Liberale wollen grundsätzlich verhindern, dass sich der Staat zu sehr in die öffentliche Meinungsbildung einmischt: Dies verzerre den politischen Wettbewerb, spalte die Gesellschaft und schwäche die Demokratie, statt sie zu stärken. Der Staat solle sich darauf konzentrieren, geltendes Recht durchzusetzen, nicht über politische Einstellungen wachen oder das Volk umerziehen.
Linke Meldeportale machen manchen Angst
Besondere Ängste und Fantasien haben bei den Gegnern des Gesetzes Portale ausgelöst, bei denen «antifeministisches» oder überhaupt «diskriminierendes» Verhalten gemeldet werden kann – ausdrücklich auch Verhalten «unterhalb der Strafbarkeitsgrenze». Diese «Petzportale», so die Kritik, seien nicht weniger als «staatlich finanzierte Pranger», die «Denunziantentum» und «Blockwartmentalität» förderten. Hier würden mit staatlicher Lizenz unbescholtene Bürger geächtet und die Meinungsfreiheit verletzt.

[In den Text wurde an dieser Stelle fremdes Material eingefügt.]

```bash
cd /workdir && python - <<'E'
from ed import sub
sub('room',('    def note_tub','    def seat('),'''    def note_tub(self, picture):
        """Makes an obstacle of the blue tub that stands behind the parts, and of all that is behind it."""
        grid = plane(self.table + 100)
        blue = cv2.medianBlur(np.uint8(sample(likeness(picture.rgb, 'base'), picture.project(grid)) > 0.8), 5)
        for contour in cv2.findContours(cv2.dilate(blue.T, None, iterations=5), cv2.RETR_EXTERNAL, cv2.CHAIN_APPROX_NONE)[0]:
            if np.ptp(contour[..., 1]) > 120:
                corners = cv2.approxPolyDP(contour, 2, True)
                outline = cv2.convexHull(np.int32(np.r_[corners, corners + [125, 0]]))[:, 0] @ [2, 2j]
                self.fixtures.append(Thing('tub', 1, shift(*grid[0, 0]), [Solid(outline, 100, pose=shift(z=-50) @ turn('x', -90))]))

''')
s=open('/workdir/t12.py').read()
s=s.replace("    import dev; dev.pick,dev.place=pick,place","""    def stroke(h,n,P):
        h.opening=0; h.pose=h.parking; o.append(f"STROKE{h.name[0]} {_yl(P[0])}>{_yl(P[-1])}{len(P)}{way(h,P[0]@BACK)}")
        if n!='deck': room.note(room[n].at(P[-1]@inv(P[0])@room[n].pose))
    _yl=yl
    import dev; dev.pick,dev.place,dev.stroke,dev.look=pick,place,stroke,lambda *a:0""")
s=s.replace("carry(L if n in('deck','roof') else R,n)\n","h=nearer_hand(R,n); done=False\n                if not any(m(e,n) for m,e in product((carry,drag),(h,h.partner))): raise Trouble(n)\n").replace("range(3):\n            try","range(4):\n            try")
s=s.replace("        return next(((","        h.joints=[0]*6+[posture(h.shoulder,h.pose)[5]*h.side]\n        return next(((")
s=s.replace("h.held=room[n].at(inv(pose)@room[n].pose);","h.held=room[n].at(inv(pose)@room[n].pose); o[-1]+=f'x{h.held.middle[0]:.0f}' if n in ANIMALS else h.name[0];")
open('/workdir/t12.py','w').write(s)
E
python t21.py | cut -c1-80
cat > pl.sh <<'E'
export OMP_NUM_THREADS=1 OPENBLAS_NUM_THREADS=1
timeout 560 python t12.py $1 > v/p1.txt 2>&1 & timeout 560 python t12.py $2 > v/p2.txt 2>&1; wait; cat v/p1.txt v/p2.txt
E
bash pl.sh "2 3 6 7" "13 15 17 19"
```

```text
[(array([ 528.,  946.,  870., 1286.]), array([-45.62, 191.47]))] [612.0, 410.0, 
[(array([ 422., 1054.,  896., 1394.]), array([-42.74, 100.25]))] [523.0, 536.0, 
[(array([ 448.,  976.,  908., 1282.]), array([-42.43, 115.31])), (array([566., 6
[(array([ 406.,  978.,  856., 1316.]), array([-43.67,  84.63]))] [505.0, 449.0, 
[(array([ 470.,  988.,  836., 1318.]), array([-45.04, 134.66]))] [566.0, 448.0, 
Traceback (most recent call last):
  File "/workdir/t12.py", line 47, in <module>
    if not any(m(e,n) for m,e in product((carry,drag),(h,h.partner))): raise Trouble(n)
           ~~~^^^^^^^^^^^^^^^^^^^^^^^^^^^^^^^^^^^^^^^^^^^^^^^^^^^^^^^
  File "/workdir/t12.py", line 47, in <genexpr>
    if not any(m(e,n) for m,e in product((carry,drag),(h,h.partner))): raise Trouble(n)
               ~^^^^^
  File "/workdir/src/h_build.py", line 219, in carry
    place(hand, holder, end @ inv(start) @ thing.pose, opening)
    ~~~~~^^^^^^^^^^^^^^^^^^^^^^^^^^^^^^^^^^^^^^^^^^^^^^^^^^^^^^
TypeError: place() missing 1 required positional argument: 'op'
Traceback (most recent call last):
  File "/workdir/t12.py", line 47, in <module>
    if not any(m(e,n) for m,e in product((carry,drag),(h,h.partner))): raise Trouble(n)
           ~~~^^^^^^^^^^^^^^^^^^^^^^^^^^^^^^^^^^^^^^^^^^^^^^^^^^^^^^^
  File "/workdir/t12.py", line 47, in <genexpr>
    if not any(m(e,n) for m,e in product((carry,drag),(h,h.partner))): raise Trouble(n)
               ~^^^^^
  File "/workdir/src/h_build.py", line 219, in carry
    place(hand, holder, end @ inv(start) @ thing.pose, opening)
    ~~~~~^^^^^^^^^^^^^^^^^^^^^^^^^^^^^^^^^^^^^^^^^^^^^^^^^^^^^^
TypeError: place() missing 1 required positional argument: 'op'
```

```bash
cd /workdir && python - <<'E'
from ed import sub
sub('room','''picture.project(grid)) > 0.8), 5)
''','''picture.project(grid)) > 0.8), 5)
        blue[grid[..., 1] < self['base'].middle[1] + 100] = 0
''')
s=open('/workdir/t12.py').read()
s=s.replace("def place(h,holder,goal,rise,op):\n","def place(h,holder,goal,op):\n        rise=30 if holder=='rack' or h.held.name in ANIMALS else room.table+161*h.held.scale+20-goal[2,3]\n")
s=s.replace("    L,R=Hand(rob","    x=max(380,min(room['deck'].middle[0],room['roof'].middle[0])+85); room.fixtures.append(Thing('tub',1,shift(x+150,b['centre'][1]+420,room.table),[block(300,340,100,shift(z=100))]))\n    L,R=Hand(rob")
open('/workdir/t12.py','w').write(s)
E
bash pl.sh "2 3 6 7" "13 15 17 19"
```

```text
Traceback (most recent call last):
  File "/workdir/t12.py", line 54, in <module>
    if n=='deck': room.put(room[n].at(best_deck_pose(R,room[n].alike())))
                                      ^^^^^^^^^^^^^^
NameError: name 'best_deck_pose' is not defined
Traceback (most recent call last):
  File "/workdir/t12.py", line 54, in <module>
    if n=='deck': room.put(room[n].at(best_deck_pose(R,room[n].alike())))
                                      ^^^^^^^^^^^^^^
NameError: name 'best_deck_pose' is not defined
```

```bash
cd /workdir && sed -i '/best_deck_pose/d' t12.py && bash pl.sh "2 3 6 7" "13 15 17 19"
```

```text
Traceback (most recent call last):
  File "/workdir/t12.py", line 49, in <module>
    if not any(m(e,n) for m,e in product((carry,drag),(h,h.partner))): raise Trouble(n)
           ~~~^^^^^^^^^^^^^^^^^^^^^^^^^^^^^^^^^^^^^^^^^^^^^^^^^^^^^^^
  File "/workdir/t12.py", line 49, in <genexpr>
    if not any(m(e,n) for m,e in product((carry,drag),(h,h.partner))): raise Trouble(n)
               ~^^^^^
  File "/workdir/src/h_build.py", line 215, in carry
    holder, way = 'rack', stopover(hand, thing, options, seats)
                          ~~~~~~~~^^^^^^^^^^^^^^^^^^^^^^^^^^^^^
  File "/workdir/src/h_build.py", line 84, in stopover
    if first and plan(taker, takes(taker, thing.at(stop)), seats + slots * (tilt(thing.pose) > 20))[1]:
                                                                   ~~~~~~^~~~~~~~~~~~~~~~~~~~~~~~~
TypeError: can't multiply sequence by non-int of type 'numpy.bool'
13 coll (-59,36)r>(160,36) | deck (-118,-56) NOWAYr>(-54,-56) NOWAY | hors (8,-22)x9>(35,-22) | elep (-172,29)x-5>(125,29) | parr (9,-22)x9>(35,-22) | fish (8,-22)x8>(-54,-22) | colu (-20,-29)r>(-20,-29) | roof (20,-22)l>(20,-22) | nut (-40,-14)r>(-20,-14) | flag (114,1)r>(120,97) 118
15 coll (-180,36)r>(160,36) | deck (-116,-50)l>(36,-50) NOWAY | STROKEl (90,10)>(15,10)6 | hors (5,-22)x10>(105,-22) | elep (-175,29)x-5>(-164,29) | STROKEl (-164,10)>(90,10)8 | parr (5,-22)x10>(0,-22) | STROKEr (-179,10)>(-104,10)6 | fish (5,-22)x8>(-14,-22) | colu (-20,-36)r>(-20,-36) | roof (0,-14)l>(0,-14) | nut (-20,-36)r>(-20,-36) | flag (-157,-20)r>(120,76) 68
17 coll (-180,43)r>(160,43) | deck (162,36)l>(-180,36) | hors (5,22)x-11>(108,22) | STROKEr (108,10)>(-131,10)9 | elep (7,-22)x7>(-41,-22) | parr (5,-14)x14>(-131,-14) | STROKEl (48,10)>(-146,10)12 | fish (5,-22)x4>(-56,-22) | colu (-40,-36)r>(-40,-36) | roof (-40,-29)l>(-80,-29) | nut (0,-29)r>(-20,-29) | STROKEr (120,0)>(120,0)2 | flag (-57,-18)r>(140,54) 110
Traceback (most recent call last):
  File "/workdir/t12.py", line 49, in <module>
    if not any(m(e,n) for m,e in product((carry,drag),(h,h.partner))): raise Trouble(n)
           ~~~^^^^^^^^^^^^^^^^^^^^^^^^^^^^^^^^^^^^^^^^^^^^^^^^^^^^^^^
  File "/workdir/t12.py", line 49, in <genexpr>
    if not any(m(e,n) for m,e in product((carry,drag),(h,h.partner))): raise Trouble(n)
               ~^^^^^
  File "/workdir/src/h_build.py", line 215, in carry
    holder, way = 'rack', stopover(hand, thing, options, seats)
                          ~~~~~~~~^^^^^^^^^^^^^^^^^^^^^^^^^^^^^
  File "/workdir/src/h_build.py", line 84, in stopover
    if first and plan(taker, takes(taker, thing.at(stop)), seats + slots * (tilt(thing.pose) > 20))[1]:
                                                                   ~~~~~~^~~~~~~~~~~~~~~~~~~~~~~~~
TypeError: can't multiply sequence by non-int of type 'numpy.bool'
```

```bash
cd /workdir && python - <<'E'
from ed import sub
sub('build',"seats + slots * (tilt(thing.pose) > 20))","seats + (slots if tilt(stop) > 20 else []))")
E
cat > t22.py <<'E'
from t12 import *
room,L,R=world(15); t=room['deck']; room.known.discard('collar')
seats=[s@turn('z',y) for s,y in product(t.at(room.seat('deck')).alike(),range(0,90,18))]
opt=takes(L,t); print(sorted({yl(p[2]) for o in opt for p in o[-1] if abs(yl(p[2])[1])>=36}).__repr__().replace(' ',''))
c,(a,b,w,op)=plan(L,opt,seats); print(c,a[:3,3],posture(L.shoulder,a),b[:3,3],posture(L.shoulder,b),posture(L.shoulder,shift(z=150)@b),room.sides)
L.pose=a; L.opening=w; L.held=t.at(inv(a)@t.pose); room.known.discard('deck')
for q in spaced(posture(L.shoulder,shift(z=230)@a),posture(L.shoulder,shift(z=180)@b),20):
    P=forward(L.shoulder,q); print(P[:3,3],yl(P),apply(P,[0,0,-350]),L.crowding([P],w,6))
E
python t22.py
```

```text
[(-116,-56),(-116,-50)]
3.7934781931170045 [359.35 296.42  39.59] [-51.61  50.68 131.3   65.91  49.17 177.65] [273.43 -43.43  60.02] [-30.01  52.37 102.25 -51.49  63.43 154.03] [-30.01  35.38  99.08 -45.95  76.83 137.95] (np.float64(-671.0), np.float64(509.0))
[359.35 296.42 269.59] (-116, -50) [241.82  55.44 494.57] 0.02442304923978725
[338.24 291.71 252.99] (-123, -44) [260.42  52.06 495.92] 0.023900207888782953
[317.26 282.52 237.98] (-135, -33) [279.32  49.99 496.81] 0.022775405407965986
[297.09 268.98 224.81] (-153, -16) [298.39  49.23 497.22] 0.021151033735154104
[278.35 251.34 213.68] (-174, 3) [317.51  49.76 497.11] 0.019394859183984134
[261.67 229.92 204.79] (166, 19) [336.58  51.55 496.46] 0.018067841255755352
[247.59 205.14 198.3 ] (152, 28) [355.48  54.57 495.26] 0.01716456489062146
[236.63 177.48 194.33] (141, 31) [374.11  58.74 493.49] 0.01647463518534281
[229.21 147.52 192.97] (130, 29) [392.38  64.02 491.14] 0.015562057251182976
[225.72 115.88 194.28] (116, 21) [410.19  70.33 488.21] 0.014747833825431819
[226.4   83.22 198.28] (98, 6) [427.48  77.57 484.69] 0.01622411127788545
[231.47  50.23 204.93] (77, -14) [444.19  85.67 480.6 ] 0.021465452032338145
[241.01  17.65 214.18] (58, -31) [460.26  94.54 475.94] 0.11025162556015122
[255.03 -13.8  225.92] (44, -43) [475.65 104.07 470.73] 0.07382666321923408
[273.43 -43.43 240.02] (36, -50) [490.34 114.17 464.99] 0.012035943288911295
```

Wer sich die Portale ansieht – das der Amadeu-Antonio-Stiftung etwa oder die «Berliner Register» –, stellt fest, dass die Vorwürfe überzogen bis absurd sind. In keinem Fall werden auf ihnen Fehlbare mit Namen an den Pranger gestellt, vielmehr werden in anonymisierter Form Vorfälle gesammelt, um ein Lagebild erlebter Diskriminierung zu erstellen, wie es die Polizei nicht haben kann. Die Erfahrung mit Hetze in den sozialen Medien belegt, dass auch nicht strafbares Verhalten das Zusammenleben nachhaltig vergiften kann. Schliesslich: Die Portale richten sich nicht gegen Täter, sondern an Opfer – deren Berichte sie sammeln, die beraten oder zur Betreuung weitervermittelt werden.
Die Gegner des Gesetzes ficht solche Erkenntnis nicht an. Sie haben mit Absicht einen Popanz erschaffen, an dem sie sich nun mit maximalem politischem Aufwand abarbeiten. Man könnte ob des Kampfeifers glatt vergessen, dass dessen Dringlichkeit eher gering ist: Das Gesetz, das im Bundestag seit einem Jahr vor sich hinruht, ist politisch tot, solange die FDP nicht ihre Meinung wechselt – was sehr unwahrscheinlich ist.
Das Gesetz, das die Demokratie fördern soll, wird also erst mal nicht Gesetz werden. Damit ist aber wohl weder viel verloren noch gewonnen. Weder sollten seine Befürworter so tun, als ob die Demokratie ohne es nun quasi wehrlos dastünde, noch seine Gegner, als ob sie die freie Gesellschaft gerade gegen einen übergriffigen Staat gerettet hätten.
In der Sache ändert sich ohnehin erst mal nichts: Ministerin Paus hat bereits angekündigt, dass auch in diesem und im nächsten Jahr jeweils 180 Millionen für diese Zwecke zur Verfügung stünden. Und die Laufzeiten der Verträge könne man auch ohne Gesetz verlängern.